San Josemaría Escrivá nos aconseja: «Pierde el miedo a llamar al Señor por su nombre –Jesús– y a decirle que le quieres»2.

A un amigo le llamamos por su nombre. ¿Cómo no vamos a llamar a nuestro mejor Amigo por el suyo? Él se llama JESÚS, así lo había llamado el ángel antes de que fuera concebido en el seno materno3. Dios mismo fijó su nombre por medio del Ángel. Con el nombre queda señalada su misión: Jesús significa Salvador. Con Él nos llega la salvación, la seguridad y la verdadera paz: Es el nombre superior a todo nombre, a fin de que al nombre de Jesús se doble toda rodilla en el cielo, en la tierra y en el infierno4.

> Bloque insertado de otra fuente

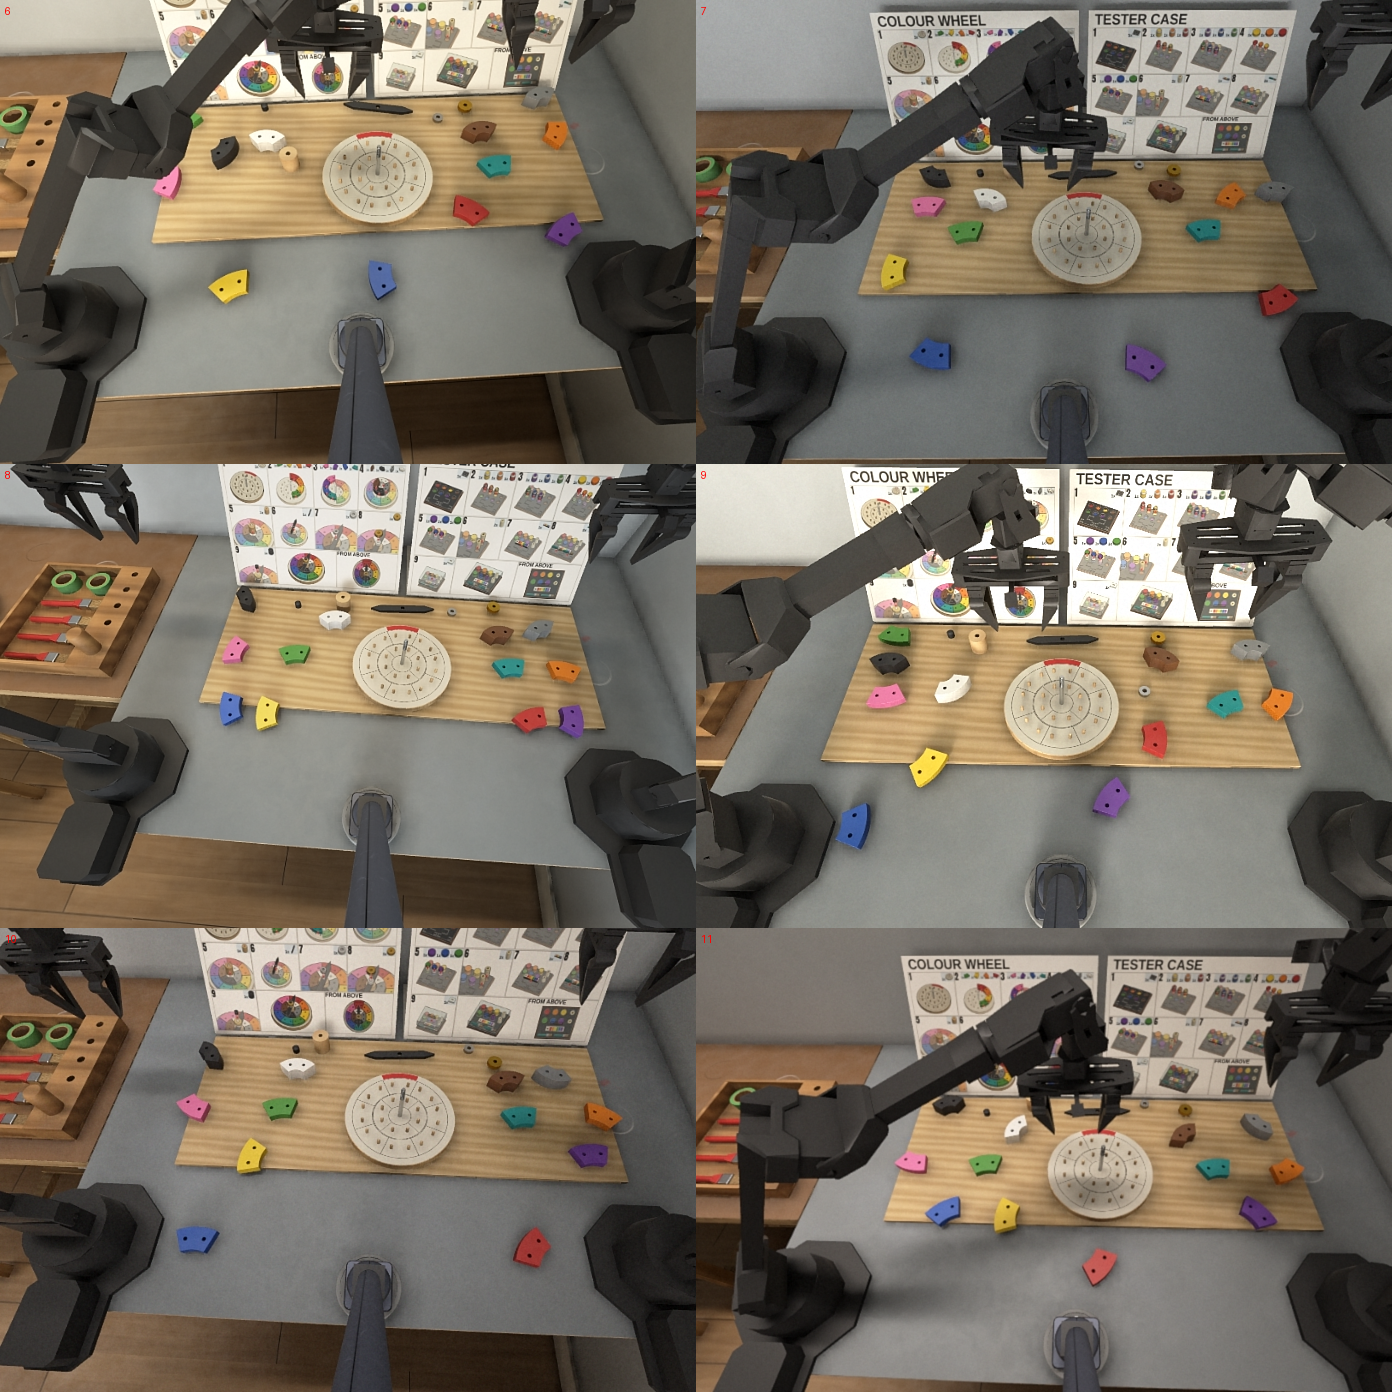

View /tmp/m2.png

¡Con cuánto respeto y con cuánta confianza a la vez hemos de repetirlo! También, y de modo especial, cuando nos dirigimos a Él en nuestra oración personal, como ahora: «Jesús, necesito...», «Jesús, yo querría...».

El nombre era de gran importancia entre los judíos. Cuando a alguien se le imponía un nombre se quería expresar lo que había de ser en el futuro. Si no se conocía el nombre de una persona, no se conocía a esta en absoluto. Tachar un nombre era suprimir una vida, y cambiarlo suponía alterar el destino de la persona. El nombre expresaba la realidad profunda de su ser.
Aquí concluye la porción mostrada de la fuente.